Relaciones complicadas con sus padres y el deseo de retornar

El periodista revela que la relación con sus padres es compleja porque son jubilados de la Policía Nacional: «son personas del Frente Sandinista, que cuando yo inicié estuvieron en contra de mí». Además le advirtieron que no se metiera con el gobierno.

«Ellos no me recomiendan regresar porque saben que si regreso me van a meter preso o me van a desaparecer en Jinotega, o en cualquier parte de Nicaragua», comenta.

Expresa que tiene las intenciones de volver a su país como todos los exiliados para ver su familia, pero no puede ya que en «Jinotega las cosas son muy distintas que la capital porque se rigen a la ley del monte: si no haces caso, vas muerto como todos los campesinos que están muriendo.
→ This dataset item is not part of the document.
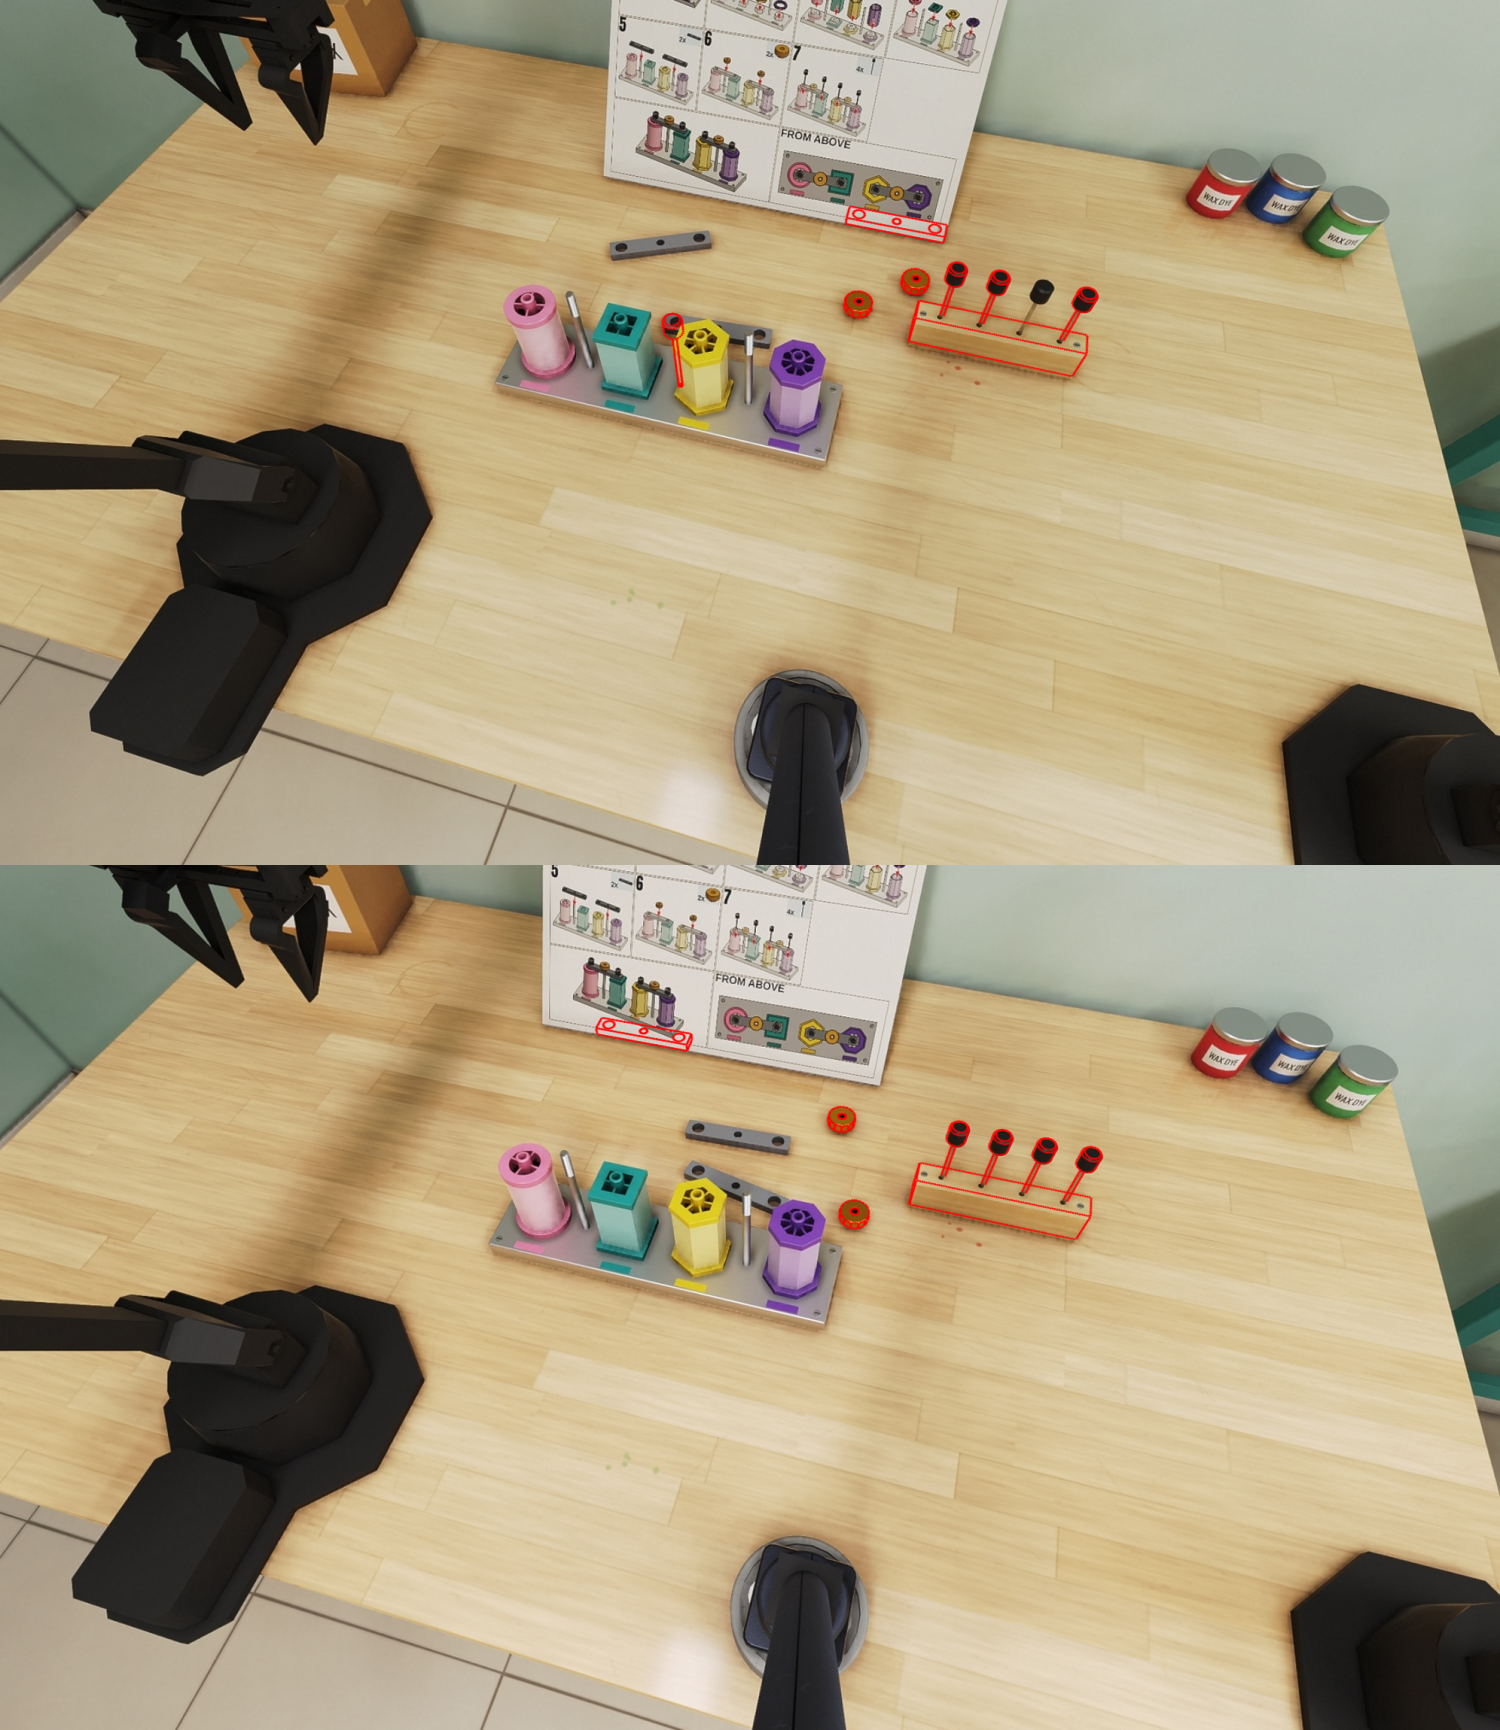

Te matan o vas preso», asegura.

Paco asegura sentir mucho pesar de no poder contactar a su padres y saber de ellos, porque sabe que no están de acuerdo con la decisión que tomó en 2018 de reportar la crisis sociopolítica que vivía el país y la represión estatal.

Eso, sumado al drástico cambio de vida y la soledad en un país prácticamente desconocido para él, le frustra mucho.

«Hay días que no puedo dormir por la ansiedad, porque se me vienen recuerdos de los muchachos, de mi familia, de mi trabajo que es lo que más amo», lamentó Paco Espinoza.